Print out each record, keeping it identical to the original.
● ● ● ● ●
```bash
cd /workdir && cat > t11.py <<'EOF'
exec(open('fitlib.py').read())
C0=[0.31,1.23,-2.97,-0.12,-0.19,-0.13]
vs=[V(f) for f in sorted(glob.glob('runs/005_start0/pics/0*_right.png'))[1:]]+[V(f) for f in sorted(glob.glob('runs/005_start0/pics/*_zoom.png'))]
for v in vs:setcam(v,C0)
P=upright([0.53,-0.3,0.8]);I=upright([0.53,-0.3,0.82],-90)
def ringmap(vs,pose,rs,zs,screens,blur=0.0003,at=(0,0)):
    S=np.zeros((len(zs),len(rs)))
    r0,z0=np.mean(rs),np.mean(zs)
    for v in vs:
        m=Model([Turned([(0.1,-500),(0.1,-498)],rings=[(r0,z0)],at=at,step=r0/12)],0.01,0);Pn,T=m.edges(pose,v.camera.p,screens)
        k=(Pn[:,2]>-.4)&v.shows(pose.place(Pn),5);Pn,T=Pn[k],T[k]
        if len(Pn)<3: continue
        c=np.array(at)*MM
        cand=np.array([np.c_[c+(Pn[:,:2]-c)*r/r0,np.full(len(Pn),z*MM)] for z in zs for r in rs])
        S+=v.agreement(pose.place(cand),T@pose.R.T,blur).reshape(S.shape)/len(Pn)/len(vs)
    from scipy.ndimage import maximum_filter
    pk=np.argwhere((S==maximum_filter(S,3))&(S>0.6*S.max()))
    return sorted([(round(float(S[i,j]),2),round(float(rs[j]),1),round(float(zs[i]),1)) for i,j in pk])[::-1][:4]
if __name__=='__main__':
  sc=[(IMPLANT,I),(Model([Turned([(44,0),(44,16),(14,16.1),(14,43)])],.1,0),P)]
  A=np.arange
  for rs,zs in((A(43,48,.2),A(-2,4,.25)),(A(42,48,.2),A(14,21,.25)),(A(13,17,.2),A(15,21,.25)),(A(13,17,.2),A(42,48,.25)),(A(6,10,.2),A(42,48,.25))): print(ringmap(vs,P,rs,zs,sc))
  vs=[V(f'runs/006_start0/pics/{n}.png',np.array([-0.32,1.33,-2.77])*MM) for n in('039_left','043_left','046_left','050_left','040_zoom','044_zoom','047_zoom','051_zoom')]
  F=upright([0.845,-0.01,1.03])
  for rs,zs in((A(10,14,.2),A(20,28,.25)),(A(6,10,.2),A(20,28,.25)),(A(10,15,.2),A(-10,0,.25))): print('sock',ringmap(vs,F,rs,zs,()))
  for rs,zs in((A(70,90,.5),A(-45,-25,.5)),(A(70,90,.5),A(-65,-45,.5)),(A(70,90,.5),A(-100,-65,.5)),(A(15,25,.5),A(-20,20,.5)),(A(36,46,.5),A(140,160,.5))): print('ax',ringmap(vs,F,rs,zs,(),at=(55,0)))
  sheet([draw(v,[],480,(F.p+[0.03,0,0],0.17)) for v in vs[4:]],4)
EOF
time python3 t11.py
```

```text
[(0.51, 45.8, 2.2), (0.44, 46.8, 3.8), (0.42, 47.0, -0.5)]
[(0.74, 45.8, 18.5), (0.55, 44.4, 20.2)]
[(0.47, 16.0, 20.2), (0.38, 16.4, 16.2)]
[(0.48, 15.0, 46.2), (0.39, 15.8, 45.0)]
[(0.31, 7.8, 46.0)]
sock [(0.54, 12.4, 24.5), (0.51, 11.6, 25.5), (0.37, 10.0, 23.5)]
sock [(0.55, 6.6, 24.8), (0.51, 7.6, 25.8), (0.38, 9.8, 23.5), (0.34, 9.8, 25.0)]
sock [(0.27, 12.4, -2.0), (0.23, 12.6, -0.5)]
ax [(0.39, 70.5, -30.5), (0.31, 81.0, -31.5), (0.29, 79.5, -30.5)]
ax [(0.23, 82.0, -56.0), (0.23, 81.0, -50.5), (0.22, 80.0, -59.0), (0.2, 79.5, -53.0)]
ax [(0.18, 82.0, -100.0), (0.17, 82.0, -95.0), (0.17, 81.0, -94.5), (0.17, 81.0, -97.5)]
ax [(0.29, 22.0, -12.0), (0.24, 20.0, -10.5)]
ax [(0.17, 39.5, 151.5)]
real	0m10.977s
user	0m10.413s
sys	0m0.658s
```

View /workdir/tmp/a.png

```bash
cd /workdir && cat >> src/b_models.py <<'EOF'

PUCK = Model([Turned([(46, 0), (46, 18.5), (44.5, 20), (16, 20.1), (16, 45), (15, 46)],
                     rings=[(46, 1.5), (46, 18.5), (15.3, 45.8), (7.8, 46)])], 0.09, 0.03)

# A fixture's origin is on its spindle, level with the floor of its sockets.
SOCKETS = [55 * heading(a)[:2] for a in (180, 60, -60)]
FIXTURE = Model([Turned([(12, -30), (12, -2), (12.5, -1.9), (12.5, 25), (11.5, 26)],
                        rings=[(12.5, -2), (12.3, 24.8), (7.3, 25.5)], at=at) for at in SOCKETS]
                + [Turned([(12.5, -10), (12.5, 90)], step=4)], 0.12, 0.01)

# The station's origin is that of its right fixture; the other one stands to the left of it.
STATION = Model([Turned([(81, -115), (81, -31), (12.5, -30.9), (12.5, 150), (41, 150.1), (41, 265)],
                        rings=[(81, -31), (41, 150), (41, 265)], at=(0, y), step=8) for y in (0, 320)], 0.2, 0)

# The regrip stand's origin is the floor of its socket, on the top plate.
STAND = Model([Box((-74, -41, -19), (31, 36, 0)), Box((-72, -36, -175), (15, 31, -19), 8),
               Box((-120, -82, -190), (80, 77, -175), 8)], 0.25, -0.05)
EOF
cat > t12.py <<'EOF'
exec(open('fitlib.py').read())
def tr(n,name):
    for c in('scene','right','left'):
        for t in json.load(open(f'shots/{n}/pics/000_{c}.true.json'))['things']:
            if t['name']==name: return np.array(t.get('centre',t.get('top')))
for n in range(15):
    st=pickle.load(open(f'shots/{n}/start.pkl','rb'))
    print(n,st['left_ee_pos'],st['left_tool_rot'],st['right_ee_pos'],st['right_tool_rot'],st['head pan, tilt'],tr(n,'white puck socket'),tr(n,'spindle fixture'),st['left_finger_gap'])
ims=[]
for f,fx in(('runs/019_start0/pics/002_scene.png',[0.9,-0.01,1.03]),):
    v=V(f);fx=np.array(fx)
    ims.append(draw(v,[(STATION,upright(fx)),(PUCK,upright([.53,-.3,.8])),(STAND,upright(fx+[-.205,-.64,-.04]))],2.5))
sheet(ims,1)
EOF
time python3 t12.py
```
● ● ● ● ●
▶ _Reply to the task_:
```bash
cd /workdir && cat > t11.py <<'EOF'
exec(open('fitlib.py').read())
C0=[0.31,1.23,-2.97,-0.12,-0.19,-0.13]
vs=[V(f) for f in sorted(glob.glob('runs/005_start0/pics/0*_right.png'))[1:]]+[V(f) for f in sorted(glob.glob('runs/005_start0/pics/*_zoom.png'))]
for v in vs:setcam(v,C0)
P=upright([0.53,-0.3,0.8]);I=upright([0.53,-0.3,0.82],-90)
def ringmap(vs,pose,rs,zs,screens,blur=0.0003,at=(0,0)):
    S=np.zeros((len(zs),len(rs)))
    r0,z0=np.mean(rs),np.mean(zs)
    for v in vs:
        m=Model([Turned([(0.1,-500),(0.1,-498)],rings=[(r0,z0)],at=at,step=r0/12)],0.01,0);Pn,T=m.edges(pose,v.camera.p,screens)
        k=(Pn[:,2]>-.4)&v.shows(pose.place(Pn),5);Pn,T=Pn[k],T[k]
        if len(Pn)<3: continue
        c=np.array(at)*MM
        cand=np.array([np.c_[c+(Pn[:,:2]-c)*r/r0,np.full(len(Pn),z*MM)] for z in zs for r in rs])
        S+=v.agreement(pose.place(cand),T@pose.R.T,blur).reshape(S.shape)/len(Pn)/len(vs)
    from scipy.ndimage import maximum_filter
    pk=np.argwhere((S==maximum_filter(S,3))&(S>0.6*S.max()))
    return sorted([(round(float(S[i,j]),2),round(float(rs[j]),1),round(float(zs[i]),1)) for i,j in pk])[::-1][:4]
if __name__=='__main__':
  sc=[(IMPLANT,I),(Model([Turned([(44,0),(44,16),(14,16.1),(14,43)])],.1,0),P)]
  A=np.arange
  for rs,zs in((A(43,48,.2),A(-2,4,.25)),(A(42,48,.2),A(14,21,.25)),(A(13,17,.2),A(15,21,.25)),(A(13,17,.2),A(42,48,.25)),(A(6,10,.2),A(42,48,.25))): print(ringmap(vs,P,rs,zs,sc))
  vs=[V(f'runs/006_start0/pics/{n}.png',np.array([-0.32,1.33,-2.77])*MM) for n in('039_left','043_left','046_left','050_left','040_zoom','044_zoom','047_zoom','051_zoom')]
  F=upright([0.845,-0.01,1.03])
  for rs,zs in((A(10,14,.2),A(20,28,.25)),(A(6,10,.2),A(20,28,.25)),(A(10,15,.2),A(-10,0,.25))): print('sock',ringmap(vs,F,rs,zs,()))
  for rs,zs in((A(70,90,.5),A(-45,-25,.5)),(A(70,90,.5),A(-65,-45,.5)),(A(70,90,.5),A(-100,-65,.5)),(A(15,25,.5),A(-20,20,.5)),(A(36,46,.5),A(140,160,.5))): print('ax',ringmap(vs,F,rs,zs,(),at=(55,0)))
  sheet([draw(v,[],480,(F.p+[0.03,0,0],0.17)) for v in vs[4:]],4)
EOF
time python3 t11.py
```

```text
[(0.51, 45.8, 2.2), (0.44, 46.8, 3.8), (0.42, 47.0, -0.5)]
[(0.74, 45.8, 18.5), (0.55, 44.4, 20.2)]
[(0.47, 16.0, 20.2), (0.38, 16.4, 16.2)]
[(0.48, 15.0, 46.2), (0.39, 15.8, 45.0)]
[(0.31, 7.8, 46.0)]
sock [(0.54, 12.4, 24.5), (0.51, 11.6, 25.5), (0.37, 10.0, 23.5)]
sock [(0.55, 6.6, 24.8), (0.51, 7.6, 25.8), (0.38, 9.8, 23.5), (0.34, 9.8, 25.0)]
sock [(0.27, 12.4, -2.0), (0.23, 12.6, -0.5)]
ax [(0.39, 70.5, -30.5), (0.31, 81.0, -31.5), (0.29, 79.5, -30.5)]
ax [(0.23, 82.0, -56.0), (0.23, 81.0, -50.5), (0.22, 80.0, -59.0), (0.2, 79.5, -53.0)]
ax [(0.18, 82.0, -100.0), (0.17, 82.0, -95.0), (0.17, 81.0, -94.5), (0.17, 81.0, -97.5)]
ax [(0.29, 22.0, -12.0), (0.24, 20.0, -10.5)]
ax [(0.17, 39.5, 151.5)]
real	0m10.977s
user	0m10.413s
sys	0m0.658s
```

View /workdir/tmp/a.png

```bash
cd /workdir && cat >> src/b_models.py <<'EOF'

PUCK = Model([Turned([(46, 0), (46, 18.5), (44.5, 20), (16, 20.1), (16, 45), (15, 46)],
                     rings=[(46, 1.5), (46, 18.5), (15.3, 45.8), (7.8, 46)])], 0.09, 0.03)

# A fixture's origin is on its spindle, level with the floor of its sockets.
SOCKETS = [55 * heading(a)[:2] for a in (180, 60, -60)]
FIXTURE = Model([Turned([(12, -30), (12, -2), (12.5, -1.9), (12.5, 25), (11.5, 26)],
                        rings=[(12.5, -2), (12.3, 24.8), (7.3, 25.5)], at=at) for at in SOCKETS]
                + [Turned([(12.5, -10), (12.5, 90)], step=4)], 0.12, 0.01)

# The station's origin is that of its right fixture; the other one stands to the left of it.
STATION = Model([Turned([(81, -115), (81, -31), (12.5, -30.9), (12.5, 150), (41, 150.1), (41, 265)],
                        rings=[(81, -31), (41, 150), (41, 265)], at=(0, y), step=8) for y in (0, 320)], 0.2, 0)

# The regrip stand's origin is the floor of its socket, on the top plate.
STAND = Model([Box((-74, -41, -19), (31, 36, 0)), Box((-72, -36, -175), (15, 31, -19), 8),
               Box((-120, -82, -190), (80, 77, -175), 8)], 0.25, -0.05)
EOF
cat > t12.py <<'EOF'
exec(open('fitlib.py').read())
def tr(n,name):
    for c in('scene','right','left'):
        for t in json.load(open(f'shots/{n}/pics/000_{c}.true.json'))['things']:
            if t['name']==name: return np.array(t.get('centre',t.get('top')))
for n in range(15):
    st=pickle.load(open(f'shots/{n}/start.pkl','rb'))
    print(n,st['left_ee_pos'],st['left_tool_rot'],st['right_ee_pos'],st['right_tool_rot'],st['head pan, tilt'],tr(n,'white puck socket'),tr(n,'spindle fixture'),st['left_finger_gap'])
ims=[]
for f,fx in(('runs/019_start0/pics/002_scene.png',[0.9,-0.01,1.03]),):
    v=V(f);fx=np.array(fx)
    ims.append(draw(v,[(STATION,upright(fx)),(PUCK,upright([.53,-.3,.8])),(STAND,upright(fx+[-.205,-.64,-.04]))],2.5))
sheet(ims,1)
EOF
time python3 t12.py
```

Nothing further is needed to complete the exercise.